Bisnis.com, JAKARTA — Wakil Ketua Dewan Pengupahan Nasional atau Depenas Adi Mahfud menuturkan penetapan upah minimum provinsi atau UMP tahun 2022 yang mengacu pada kondisi perekonomian makro bertujuan untuk mengurangi kesenjangan besaran upah minimum antar wilayah.
Adapun, perhitungan baku UMP melalui kondisi makro perekonomian tersebut berasal dari amanat Peraturan Pemerintah (PP) Nomor 36 Tahun 2021 tentang Pengupahan sebagai turunan Undang Undang Nomor 11 Tahun 2020 tentang Cipta Kerja.
“Saat ini sudah ada regulasi yang menetapkan itu, yaitu UU Cipta Kerja untuk mengurangi kesenjangan upah minimum antar wilayah,” kata Adi melalui sambungan telepon kepada Bisnis, Rabu (8/9/2021).
Caranya, kata Adi, perhitungan baku penetapan UMP itu diarahkan untuk menahan laju pertumbuhan upah minimum di wilayah yang besarannya sudah relatif tinggi dibandingkan standar hidup di daerah tersebut.
Selain itu, formulasi penetapan UMP tahun depan bakal memacu laju pertumbuhan upah minimum di wilayah yang capaiannya relatif rendah.
“Makanya di PP itu dihitung menggunakan variabel pertumbuhan ekonomi atau inflasi. Ukuran utamanya UMP tahun berjalan,” kata dia.
Baca Juga
Kendati demikian, dia belum dapat memastikan ihwal kenaikan UMP tahun depan. Padahal, kondisi pertumbuhan ekonomi pada triwulan II 2021 sudah bergerak positif di posisi 7,07 persen.

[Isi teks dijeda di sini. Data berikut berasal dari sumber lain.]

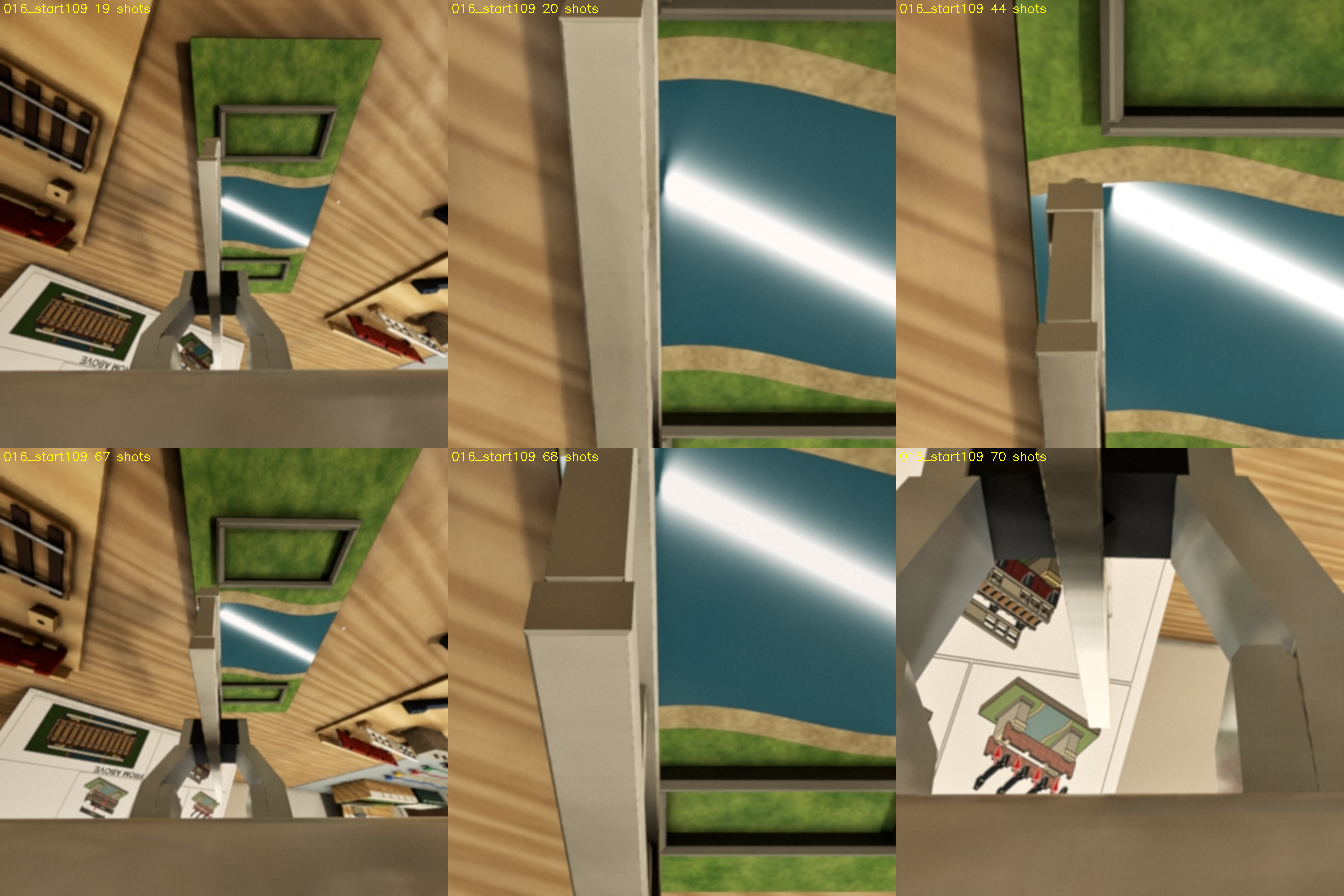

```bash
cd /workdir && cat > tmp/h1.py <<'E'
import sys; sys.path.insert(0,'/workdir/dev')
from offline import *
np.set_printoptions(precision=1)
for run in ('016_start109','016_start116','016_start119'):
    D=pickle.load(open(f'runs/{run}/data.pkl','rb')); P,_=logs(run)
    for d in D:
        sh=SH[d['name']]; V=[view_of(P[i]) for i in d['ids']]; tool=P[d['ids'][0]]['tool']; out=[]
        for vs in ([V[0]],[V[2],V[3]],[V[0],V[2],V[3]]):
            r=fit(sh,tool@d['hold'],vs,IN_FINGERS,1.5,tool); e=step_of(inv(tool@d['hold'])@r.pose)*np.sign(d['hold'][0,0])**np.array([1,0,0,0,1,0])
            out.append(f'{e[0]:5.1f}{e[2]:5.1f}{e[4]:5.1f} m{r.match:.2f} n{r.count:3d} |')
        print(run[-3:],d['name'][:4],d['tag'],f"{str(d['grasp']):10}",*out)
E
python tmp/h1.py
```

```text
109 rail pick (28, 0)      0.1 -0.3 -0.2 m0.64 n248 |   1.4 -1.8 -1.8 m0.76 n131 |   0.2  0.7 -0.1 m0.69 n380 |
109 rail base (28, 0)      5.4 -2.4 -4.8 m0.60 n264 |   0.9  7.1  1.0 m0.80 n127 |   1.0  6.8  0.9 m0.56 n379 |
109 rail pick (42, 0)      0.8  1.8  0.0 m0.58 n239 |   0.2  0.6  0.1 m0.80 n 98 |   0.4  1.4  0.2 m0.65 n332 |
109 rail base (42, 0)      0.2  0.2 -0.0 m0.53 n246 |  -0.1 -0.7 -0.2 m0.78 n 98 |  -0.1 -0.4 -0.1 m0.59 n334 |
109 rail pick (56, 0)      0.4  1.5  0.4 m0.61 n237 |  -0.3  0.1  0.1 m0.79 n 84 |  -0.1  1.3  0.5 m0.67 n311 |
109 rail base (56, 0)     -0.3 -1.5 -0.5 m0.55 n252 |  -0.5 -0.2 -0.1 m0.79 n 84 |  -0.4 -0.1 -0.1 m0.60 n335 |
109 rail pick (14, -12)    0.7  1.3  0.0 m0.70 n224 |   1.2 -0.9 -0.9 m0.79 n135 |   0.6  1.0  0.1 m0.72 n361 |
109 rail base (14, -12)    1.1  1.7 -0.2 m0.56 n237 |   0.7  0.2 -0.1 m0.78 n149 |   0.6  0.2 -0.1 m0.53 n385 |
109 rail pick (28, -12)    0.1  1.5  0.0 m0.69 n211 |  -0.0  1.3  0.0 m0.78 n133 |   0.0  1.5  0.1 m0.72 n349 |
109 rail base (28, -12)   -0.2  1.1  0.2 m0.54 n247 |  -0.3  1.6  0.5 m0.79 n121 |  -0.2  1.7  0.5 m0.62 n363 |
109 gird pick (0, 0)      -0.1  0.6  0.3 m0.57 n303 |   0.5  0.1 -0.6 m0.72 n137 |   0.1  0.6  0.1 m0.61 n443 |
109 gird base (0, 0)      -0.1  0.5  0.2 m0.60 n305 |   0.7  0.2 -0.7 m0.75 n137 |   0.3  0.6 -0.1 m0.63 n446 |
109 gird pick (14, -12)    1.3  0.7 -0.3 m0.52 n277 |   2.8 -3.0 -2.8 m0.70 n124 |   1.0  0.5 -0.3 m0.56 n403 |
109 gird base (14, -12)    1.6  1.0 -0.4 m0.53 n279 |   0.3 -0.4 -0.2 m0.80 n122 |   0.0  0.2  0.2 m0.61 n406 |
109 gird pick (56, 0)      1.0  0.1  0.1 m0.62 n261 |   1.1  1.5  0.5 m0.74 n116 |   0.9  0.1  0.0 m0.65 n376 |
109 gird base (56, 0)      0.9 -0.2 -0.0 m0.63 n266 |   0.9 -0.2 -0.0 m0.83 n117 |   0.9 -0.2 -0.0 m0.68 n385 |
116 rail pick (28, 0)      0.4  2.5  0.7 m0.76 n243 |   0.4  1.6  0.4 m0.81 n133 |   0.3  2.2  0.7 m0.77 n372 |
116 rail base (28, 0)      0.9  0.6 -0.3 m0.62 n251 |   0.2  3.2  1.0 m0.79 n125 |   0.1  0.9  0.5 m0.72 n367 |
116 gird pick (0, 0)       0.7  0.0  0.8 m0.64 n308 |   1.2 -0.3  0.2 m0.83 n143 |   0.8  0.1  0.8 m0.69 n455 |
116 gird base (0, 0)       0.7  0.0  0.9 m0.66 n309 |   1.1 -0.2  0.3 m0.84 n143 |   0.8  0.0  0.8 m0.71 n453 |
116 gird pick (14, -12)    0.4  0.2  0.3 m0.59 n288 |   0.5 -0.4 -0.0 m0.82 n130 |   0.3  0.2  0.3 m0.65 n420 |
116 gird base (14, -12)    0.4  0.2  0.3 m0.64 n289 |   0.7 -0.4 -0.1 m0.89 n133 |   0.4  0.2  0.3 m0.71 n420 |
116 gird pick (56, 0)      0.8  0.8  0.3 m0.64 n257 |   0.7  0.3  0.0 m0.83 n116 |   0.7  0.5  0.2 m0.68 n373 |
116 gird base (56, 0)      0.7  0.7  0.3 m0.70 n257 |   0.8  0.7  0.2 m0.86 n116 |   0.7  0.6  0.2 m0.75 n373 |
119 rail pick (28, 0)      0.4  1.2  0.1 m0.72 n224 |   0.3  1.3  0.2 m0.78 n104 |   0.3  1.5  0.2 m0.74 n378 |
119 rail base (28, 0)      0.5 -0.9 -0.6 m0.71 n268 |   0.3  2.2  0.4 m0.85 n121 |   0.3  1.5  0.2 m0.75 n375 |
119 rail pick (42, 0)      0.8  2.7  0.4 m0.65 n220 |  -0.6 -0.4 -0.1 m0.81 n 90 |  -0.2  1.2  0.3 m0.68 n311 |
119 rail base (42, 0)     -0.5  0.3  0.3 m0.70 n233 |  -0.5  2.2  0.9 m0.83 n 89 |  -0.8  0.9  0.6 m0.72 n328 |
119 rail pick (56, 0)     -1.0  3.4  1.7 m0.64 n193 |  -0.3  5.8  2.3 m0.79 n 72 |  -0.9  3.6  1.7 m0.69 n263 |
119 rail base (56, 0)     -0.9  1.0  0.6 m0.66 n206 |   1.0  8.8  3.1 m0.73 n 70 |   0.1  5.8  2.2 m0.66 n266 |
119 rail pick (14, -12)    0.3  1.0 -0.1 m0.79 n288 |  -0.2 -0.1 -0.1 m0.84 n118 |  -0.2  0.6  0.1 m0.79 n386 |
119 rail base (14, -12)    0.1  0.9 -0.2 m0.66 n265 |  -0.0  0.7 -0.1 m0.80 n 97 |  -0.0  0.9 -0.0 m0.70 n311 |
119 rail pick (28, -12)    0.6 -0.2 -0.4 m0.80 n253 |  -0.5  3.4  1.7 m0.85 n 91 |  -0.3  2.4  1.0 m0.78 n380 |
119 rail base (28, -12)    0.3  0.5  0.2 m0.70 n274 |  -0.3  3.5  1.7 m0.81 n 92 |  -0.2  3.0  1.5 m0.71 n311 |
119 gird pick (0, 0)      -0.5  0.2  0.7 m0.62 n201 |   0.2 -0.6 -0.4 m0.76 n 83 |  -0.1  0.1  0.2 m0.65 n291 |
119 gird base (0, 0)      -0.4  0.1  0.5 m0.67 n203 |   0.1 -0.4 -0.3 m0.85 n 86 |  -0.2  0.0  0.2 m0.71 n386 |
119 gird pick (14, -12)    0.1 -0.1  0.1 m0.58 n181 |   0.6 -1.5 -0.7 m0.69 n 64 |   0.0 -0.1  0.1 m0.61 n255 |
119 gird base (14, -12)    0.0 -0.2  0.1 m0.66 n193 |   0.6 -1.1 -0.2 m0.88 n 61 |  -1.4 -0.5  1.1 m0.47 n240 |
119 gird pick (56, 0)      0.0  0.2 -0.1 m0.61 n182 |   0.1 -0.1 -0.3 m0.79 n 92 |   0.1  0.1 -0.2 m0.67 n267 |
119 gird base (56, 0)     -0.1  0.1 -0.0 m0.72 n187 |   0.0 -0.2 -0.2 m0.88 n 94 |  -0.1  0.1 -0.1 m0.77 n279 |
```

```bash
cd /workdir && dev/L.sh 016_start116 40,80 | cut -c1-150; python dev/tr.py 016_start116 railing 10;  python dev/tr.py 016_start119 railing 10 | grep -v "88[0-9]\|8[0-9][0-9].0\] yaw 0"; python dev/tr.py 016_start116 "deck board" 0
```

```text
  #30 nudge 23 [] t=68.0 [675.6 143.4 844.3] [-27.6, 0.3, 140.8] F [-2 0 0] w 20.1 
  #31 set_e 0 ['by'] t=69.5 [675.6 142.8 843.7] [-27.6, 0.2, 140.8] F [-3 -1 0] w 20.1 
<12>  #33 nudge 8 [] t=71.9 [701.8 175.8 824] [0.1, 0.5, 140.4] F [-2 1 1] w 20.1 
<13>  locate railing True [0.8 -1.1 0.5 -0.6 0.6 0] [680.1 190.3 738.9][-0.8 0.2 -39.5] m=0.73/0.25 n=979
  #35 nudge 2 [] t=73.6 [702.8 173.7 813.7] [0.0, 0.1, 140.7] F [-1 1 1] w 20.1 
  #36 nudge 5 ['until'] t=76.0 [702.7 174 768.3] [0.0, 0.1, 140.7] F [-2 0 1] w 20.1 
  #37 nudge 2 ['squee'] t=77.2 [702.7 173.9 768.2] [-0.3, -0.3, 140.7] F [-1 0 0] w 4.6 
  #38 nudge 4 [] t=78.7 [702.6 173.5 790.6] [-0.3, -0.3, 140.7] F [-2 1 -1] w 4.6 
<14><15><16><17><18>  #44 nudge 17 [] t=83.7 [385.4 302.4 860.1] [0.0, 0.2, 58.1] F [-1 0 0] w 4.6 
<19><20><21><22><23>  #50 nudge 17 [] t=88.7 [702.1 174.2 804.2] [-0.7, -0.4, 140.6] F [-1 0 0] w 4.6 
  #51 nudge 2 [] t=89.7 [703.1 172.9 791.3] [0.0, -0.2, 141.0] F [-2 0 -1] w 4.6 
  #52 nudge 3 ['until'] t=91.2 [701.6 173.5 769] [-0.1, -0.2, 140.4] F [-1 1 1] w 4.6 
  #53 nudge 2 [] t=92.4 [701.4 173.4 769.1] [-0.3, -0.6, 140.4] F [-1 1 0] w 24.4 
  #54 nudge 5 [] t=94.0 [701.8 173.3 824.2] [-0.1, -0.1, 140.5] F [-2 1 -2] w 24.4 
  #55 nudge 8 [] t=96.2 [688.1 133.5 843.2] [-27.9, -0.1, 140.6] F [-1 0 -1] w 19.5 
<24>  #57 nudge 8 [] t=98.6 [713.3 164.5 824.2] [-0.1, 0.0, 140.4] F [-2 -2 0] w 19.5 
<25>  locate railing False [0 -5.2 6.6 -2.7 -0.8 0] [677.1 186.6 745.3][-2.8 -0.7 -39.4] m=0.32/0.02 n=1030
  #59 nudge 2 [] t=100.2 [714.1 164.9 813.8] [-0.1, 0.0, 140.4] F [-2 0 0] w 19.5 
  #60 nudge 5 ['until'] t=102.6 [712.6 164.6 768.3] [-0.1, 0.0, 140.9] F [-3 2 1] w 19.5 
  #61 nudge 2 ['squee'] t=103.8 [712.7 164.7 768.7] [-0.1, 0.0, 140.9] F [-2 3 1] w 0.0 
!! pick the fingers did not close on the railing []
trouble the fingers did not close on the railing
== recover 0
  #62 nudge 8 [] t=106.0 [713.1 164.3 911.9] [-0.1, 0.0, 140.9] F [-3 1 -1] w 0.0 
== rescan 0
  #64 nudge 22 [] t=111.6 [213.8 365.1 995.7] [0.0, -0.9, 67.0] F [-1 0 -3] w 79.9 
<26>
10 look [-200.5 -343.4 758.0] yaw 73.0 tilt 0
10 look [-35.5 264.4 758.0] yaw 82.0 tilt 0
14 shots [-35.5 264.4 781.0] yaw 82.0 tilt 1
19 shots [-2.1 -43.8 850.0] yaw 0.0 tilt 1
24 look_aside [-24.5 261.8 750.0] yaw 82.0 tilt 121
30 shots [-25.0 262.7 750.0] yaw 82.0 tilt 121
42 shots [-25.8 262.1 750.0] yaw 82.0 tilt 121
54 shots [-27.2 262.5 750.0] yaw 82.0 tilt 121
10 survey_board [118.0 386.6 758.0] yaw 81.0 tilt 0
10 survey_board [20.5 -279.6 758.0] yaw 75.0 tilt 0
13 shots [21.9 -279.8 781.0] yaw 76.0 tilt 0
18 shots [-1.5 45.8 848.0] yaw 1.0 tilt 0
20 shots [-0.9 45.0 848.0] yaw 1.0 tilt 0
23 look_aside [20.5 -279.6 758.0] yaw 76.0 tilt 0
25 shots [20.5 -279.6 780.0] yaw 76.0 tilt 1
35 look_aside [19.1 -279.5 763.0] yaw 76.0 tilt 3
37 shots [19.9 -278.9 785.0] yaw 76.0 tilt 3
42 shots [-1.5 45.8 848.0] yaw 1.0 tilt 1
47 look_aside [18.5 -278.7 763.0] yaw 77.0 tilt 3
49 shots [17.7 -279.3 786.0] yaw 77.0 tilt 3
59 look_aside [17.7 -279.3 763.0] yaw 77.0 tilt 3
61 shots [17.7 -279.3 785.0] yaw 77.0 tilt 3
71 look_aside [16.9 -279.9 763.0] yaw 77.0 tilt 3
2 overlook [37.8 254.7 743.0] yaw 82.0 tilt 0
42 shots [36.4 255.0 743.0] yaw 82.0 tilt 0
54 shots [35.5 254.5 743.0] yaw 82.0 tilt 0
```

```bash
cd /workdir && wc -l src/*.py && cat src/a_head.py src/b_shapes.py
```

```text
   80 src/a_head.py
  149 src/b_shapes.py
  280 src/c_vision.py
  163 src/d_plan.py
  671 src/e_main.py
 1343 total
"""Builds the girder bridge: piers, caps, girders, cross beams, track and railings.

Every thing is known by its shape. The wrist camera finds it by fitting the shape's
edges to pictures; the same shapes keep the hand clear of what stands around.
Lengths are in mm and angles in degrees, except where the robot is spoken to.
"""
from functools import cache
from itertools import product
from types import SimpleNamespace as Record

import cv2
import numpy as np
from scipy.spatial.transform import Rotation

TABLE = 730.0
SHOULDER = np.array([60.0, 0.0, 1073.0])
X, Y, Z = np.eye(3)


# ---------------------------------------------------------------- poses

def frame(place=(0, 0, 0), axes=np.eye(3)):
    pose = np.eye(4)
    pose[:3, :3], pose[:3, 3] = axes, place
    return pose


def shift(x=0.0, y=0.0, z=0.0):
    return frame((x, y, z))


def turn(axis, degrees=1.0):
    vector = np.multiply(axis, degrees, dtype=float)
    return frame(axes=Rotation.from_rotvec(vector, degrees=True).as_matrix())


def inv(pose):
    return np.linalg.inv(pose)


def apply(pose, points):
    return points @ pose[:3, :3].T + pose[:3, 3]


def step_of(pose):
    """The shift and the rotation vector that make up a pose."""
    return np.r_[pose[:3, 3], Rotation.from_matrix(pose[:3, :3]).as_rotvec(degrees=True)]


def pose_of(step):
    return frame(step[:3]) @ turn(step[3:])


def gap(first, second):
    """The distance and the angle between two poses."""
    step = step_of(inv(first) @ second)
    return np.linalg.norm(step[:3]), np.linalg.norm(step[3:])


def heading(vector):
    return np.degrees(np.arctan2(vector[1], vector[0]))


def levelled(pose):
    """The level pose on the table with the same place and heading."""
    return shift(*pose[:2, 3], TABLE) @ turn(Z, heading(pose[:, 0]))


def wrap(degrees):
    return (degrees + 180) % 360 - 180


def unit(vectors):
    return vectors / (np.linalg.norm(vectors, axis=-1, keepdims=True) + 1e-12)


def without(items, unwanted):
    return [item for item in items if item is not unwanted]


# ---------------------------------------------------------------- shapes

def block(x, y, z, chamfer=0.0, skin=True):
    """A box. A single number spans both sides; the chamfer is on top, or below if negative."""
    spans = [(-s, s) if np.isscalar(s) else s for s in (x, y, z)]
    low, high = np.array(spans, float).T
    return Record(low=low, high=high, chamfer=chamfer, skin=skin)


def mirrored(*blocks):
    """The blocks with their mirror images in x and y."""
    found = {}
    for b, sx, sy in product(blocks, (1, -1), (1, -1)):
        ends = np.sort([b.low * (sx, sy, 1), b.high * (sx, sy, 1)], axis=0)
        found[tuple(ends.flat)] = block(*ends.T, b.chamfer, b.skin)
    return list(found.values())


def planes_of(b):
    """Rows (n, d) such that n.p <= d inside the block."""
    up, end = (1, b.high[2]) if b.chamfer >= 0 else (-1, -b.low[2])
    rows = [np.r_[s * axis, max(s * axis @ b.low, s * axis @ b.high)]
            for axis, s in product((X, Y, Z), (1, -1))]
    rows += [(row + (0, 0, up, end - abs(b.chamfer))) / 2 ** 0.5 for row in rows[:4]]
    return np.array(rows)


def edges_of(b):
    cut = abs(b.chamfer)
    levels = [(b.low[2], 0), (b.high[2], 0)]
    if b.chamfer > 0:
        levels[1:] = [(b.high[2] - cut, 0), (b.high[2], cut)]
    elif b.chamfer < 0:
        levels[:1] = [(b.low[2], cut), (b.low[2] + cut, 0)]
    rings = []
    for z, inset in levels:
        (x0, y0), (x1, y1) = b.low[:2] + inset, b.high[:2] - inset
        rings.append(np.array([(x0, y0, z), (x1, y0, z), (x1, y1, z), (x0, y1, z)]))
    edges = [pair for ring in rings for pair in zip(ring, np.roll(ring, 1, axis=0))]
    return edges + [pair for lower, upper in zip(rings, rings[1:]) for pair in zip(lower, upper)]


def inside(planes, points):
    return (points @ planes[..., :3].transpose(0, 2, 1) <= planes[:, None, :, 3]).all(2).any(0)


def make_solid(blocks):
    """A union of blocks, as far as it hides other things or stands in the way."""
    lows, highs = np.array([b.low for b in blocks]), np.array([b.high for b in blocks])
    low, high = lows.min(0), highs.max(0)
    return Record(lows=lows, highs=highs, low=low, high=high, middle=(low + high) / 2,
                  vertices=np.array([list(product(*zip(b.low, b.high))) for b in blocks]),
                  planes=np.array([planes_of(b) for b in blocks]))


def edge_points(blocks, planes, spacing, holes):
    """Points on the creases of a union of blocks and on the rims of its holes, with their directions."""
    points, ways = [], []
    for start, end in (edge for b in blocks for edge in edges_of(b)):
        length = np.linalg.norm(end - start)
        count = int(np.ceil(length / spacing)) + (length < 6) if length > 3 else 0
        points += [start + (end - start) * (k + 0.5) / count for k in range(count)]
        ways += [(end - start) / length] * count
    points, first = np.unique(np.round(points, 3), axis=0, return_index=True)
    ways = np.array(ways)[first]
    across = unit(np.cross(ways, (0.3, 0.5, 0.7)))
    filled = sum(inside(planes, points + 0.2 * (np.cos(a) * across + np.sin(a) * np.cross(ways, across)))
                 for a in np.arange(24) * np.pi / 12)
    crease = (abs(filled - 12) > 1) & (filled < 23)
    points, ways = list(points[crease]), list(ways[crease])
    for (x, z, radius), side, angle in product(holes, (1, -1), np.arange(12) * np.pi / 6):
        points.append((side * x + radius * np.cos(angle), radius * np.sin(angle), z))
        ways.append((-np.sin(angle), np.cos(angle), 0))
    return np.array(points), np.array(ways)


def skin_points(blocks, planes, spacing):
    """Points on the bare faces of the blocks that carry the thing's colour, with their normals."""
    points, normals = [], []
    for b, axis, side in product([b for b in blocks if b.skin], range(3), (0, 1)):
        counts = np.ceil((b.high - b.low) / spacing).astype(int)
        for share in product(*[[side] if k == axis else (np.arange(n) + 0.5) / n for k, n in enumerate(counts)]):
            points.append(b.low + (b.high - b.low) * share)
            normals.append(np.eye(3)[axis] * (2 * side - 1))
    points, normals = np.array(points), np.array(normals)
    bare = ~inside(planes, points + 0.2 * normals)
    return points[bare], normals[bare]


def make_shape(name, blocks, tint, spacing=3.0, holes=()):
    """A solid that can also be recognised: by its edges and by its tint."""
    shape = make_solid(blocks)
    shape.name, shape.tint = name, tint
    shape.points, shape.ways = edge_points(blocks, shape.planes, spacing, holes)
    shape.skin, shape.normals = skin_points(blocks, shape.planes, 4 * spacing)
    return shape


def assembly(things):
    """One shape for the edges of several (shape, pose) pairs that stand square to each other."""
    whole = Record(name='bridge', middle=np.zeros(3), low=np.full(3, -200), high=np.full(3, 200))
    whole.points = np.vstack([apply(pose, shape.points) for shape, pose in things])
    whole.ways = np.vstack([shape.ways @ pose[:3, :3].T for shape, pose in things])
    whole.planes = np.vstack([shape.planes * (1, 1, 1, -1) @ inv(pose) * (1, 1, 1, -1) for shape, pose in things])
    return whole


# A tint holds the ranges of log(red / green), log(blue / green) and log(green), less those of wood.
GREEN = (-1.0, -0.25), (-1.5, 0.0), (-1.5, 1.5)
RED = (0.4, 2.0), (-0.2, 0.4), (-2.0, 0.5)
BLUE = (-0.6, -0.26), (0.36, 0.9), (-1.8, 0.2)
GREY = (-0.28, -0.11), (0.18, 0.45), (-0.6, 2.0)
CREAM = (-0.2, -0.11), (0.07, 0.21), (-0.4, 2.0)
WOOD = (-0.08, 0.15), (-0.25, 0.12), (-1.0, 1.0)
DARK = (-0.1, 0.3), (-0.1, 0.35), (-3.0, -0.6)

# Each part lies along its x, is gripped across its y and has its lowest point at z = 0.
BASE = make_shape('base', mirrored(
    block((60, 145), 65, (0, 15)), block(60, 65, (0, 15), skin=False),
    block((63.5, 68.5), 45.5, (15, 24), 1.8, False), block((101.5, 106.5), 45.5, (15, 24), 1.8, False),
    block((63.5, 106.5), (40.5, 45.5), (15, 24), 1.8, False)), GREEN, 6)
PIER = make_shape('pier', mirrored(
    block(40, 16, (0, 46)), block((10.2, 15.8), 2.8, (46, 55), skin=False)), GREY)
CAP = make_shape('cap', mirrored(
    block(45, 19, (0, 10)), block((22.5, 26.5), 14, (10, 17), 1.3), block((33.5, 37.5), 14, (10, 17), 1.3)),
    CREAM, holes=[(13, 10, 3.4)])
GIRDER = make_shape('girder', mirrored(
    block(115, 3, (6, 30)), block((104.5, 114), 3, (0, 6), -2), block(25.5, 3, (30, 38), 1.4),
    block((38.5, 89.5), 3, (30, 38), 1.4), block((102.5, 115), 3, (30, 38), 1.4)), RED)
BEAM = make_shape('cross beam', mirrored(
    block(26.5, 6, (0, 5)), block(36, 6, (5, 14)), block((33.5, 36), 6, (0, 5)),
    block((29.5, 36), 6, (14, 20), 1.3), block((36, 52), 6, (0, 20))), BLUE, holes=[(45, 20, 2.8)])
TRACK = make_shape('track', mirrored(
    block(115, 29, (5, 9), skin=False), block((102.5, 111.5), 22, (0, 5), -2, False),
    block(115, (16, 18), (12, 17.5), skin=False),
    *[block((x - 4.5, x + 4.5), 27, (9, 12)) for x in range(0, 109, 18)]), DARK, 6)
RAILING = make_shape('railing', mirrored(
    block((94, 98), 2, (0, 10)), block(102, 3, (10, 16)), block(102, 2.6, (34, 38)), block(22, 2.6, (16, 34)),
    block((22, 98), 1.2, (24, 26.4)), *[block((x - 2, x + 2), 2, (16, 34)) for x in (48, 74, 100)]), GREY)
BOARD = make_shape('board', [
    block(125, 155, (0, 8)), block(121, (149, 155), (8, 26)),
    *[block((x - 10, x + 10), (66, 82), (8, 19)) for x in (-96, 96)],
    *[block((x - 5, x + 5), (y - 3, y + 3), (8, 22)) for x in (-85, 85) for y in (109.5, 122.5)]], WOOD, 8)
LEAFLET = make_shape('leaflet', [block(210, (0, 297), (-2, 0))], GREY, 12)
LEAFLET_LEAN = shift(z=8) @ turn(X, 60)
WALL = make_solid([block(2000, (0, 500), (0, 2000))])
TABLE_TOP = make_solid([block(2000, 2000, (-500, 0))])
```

“Belum bisa, masih penyiapan data dan proyeksi tersebut,” kata dia.
Seperti diberitakan sebelumnya, perekonomian Indonesia tumbuh 7,07 persen pada kuartal II/2021. Pertumbuhan yang menandai lepasnya Indonesia dari resesi tersebut ditopang oleh kinerja yang membaik pada sejumlah indikator, termasuk konsumsi rumah tangga.
Menteri Perdagangan Muhammad Lutfi mengatakan bahwa kinerja positif kali ini tidak lepas dari tumbuhnya konsumsi rumah tangga sebesar 5,93 persen. Kontribusi konsumsi rumah tangga juga naik dari 56,93 persen terhadap produk domestik bruto (PDB) pada kuartal I/2021 menjadi 57,23 persen pada kuartal II/2021.
“Pertumbuhan konsumsi sudah berada di level 5,93 persen, itu menunjukkan level [konsumsi] sudah kembali, bahkan lebih baik dibandingkan dengan sebelum masa pandemi,” kata Lutfi dalam Dialog Ekonomi, Kamis (5/8/2021).
Dia memerinci pertumbuhan menggembirakan pada sektor usaha yang berkaitan dengan perdagangan di dalam negeri, contohnya adalah usaha transportasi dan pergudangan yang naik 25,1 persen dan akomodasi dan makanan tumbuh 21,58 persen. Selain itu, sektor perdagangan yang mencakup ritel dan perdagangan besar mengalami kenaikan 9,44 persen.
Perdagangan luar negeri juga menjadi sumber pertumbuhan ekonomi lainnya. Dengan kontribusi ekspor sebesar 19,07 persen terhadap PDB, ekspor barang dan jasa tumbuh 31,78 persen secara tahunan. Sementara itu, impor dengan kontribusi 18,72 persen mengalami kenaikan 31,22 persen yoy.
“Untuk Januari sampai Juni 2021, ekspor kita bernilai US$100,2 miliar di mana 97,06 persen di antaranya adalah nonmigas. Sektor ini tumbuh 34,06 persen dibandingkan dengan tahun lalu. Impor kita tumbuh sehat 28,42 persen dengan nilai US$91 miliar,” kata Lutfi.